Brain tumour is the result of an abnormal growth of cells in the brain tissues. The tumours may be benign or cancerous.
Cancerous tumours are known to be primary, if they originate in the brain itself. In some cases, cancer cells that have originated in some other organ of the body may spread to the brain, thus causing a brain tumor. These are known as secondary or metastatic brain tumours.

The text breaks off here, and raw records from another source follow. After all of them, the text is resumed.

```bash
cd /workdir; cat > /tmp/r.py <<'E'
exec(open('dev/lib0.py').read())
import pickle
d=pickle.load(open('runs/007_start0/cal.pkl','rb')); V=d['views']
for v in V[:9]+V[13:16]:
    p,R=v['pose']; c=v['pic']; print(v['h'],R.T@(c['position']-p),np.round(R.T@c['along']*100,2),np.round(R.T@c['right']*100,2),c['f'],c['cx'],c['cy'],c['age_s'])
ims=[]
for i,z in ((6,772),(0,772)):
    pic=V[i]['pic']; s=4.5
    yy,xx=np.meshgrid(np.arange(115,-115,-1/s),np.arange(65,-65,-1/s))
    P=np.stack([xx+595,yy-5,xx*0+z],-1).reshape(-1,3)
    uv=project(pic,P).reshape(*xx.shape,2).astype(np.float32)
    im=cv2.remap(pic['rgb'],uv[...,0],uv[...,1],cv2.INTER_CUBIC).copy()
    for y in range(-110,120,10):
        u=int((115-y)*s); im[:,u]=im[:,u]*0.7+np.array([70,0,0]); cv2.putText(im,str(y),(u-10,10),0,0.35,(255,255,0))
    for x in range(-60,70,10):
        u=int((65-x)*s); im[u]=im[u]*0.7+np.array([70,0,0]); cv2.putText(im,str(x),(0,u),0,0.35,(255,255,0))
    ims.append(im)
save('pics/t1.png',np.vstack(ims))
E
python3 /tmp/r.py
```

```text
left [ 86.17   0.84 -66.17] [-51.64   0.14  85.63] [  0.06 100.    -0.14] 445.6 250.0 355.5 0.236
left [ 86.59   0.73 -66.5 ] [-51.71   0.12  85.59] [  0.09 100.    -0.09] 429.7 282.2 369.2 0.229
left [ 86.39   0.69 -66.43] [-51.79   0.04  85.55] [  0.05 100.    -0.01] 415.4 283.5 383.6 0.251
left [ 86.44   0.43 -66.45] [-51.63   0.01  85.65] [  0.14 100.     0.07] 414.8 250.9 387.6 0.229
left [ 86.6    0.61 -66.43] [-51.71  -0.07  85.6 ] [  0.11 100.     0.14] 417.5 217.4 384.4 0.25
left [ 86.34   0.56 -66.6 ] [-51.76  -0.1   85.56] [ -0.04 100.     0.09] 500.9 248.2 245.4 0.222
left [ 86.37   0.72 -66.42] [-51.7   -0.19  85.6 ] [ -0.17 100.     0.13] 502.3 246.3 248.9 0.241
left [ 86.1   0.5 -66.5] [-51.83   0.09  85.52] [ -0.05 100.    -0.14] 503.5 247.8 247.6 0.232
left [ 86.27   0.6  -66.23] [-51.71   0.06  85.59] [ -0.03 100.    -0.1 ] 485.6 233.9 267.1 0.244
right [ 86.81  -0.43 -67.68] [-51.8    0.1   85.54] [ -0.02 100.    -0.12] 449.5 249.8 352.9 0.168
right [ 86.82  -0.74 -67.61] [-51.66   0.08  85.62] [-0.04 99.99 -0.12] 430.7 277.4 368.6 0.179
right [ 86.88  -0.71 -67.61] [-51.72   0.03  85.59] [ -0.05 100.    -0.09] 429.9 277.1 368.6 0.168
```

The type and nature of the tumour, its size, and the precise tissue or area of the brain that has been affected, are some of the factors considered while determining the appropriate treatment options to deal with this problem. These options may include the use of surgery, chemotherapy, radiation therapy, radiosurgery, etc.
Brain Tumour Surgery Facts
Surgery is considered to be a good option, in cases where the tumour has formed at a location that is easily accessible through surgical techniques. Here, the surgeon would be able to cover as much ground as possible in removing the tumour. The work becomes easier if the tumour is small, as it can be completely detached from the surrounding brain tissue.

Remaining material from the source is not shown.